Por Marco Güete
Jorge y yo llevábamos más de seis horas subiendo la Sierra Nevada de Santa Marta, Colombia. Los panes comprados en la madrugada estaban maltratados y duros como una piedra, decidimos tirarlos. Esperábamos encontrar lugares para compra agua y alimento. El camino en la montaña estaba solitario, no encontramos ningún lugar para abastecérsenos de agua y comida, había oscurecido y no veíamos el camino. Encontramos una casa abandonada, desolada, sin puertas ni ventanas, nos quedamos en el piso de esa casa a pasar la noche. Estábamos hambrientos y sedientos.
Nos arrepentimos de haber botado los panes duros que se hubieran convertido en un banquete.
Como dice el dicho: “con hambre no hay pan duro.”
En la madrugada, unos ojos gigantes incrustados en una cara horrible con cuernos me miraban en la oscuridad a solo medio metro, había metido la cabeza por el hueco de la ventana.
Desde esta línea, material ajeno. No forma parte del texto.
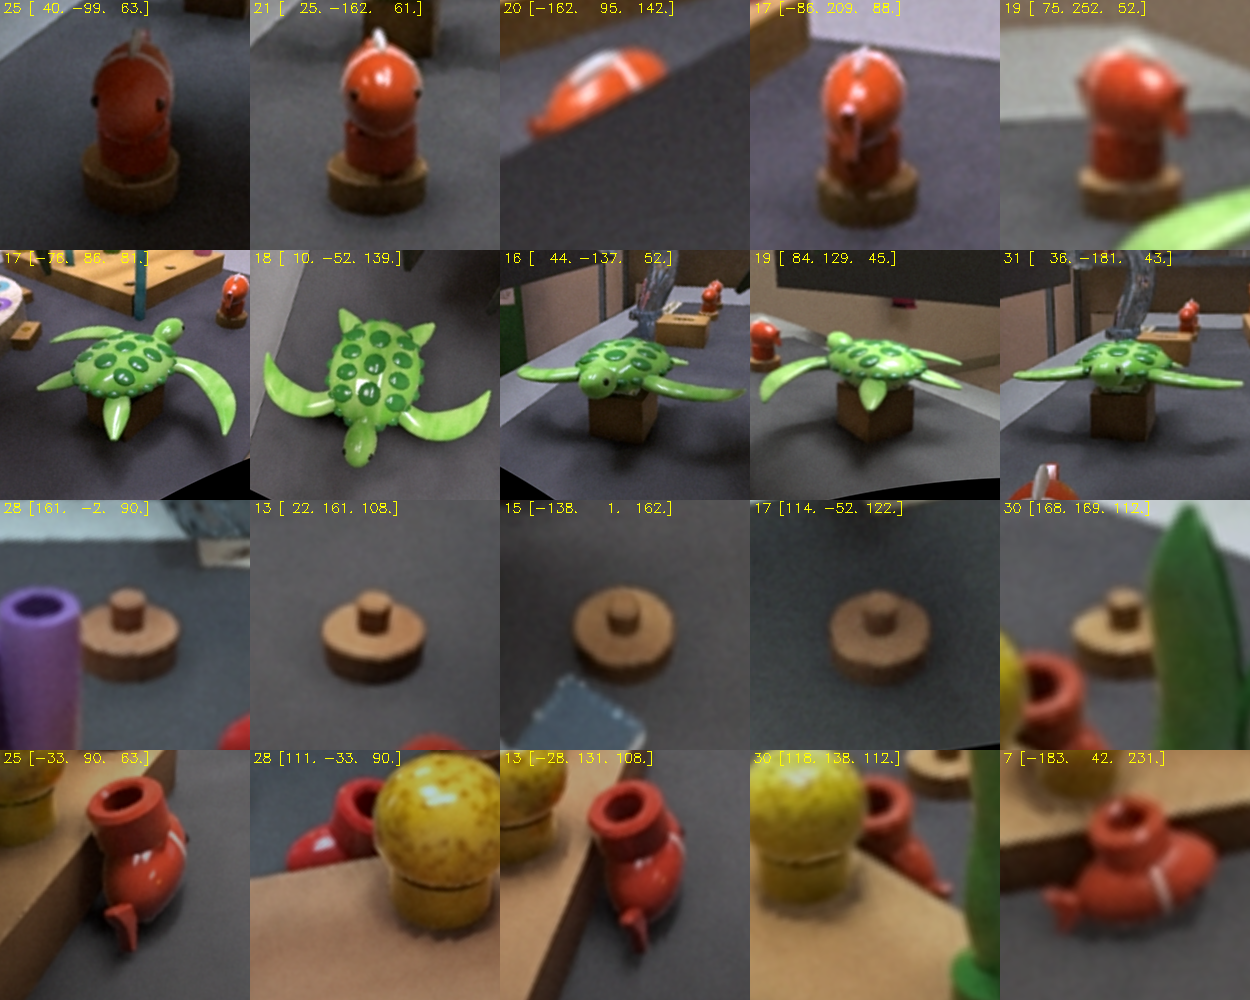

Di un grito de espanto que despertó a mi amigo Jorge y resonó por la montaña. La cara que me estaba observando abrió la boca y emitió un mugido tan espantoso como mi grito. La vaca y yo estábamos aterrorizados el uno del otro. ¡Qué tremendo susto nos dimos los tres!
Los primeros rayos del sol comenzaban a aparecer. A lo lejos, muy abajo en la montaña vimos humo saliendo de lo que parecía una casa. Bajamos y los campesinos nos ofrecieron dos tazas grandes de café endulzado con melaza de caña de azúcar. Este café dulce nos dio la suficiente energía para seguir nuestro camino. Para ese entonces, yo tenía 17 años de edad.
Esta historia de vida me ha hecho reflexionar sobre la oración del Padre Nuestro: “Danos Señor hoy el pan de cada día.” Los campesinos sin conocernos compartieron su café. Leí en la revista AARP que un alto porcentaje de la familia estadounidense tira a la basura cada mes alimentos comprados en exceso, en buen estado, por un valor de $100.00 o sea 1,200 al año. Mi esposa y yo tomamos la decisión de no comprar comida en exceso, preferimos visitar el supermercado con más frecuencia y consumir los alimentos que compramos.